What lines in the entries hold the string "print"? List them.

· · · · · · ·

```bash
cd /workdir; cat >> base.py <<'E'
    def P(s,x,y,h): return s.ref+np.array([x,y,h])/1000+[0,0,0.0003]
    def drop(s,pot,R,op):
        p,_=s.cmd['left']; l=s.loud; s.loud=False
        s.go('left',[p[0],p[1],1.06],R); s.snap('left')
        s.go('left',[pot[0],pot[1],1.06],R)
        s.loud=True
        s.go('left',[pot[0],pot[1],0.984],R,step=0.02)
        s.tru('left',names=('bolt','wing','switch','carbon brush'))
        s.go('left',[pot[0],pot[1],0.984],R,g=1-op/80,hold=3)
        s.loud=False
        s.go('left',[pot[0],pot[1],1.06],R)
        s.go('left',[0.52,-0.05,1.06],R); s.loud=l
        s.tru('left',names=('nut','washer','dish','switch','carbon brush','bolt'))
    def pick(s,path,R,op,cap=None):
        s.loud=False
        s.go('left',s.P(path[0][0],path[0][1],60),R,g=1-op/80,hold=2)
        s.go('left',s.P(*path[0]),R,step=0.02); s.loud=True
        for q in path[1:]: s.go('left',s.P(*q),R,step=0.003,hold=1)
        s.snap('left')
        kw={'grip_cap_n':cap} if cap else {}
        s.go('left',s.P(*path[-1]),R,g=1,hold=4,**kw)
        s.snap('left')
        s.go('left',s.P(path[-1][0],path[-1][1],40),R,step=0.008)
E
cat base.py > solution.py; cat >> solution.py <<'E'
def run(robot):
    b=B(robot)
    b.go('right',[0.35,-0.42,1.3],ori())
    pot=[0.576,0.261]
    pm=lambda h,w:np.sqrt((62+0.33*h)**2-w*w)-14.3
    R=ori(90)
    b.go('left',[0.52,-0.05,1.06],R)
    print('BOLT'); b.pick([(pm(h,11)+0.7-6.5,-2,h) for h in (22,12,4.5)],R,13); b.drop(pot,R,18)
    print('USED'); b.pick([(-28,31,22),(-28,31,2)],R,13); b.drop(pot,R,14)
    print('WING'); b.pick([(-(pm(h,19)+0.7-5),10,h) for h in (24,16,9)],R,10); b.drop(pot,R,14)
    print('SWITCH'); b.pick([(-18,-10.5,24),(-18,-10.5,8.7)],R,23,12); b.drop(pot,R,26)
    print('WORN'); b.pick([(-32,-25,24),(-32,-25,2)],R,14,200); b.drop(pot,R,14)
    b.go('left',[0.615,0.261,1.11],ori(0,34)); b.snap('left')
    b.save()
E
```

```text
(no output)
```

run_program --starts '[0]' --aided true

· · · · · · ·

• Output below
    print('BOLT'); b.pick([(pm(h,11)+0.7-6.5,-2,h) for h in (22,12,4.5)],R,13); b.drop(pot,R,18)
    print('USED'); b.pick([(-28,31,22),(-28,31,2)],R,13); b.drop(pot,R,14)
    print('WING'); b.pick([(-(pm(h,19)+0.7-5),10,h) for h in (24,16,9)],R,10); b.drop(pot,R,14)
    print('SWITCH'); b.pick([(-18,-10.5,24),(-18,-10.5,8.7)],R,23,12); b.drop(pot,R,26)
    print('WORN'); b.pick([(-32,-25,24),(-32,-25,2)],R,14,200); b.drop(pot,R,14)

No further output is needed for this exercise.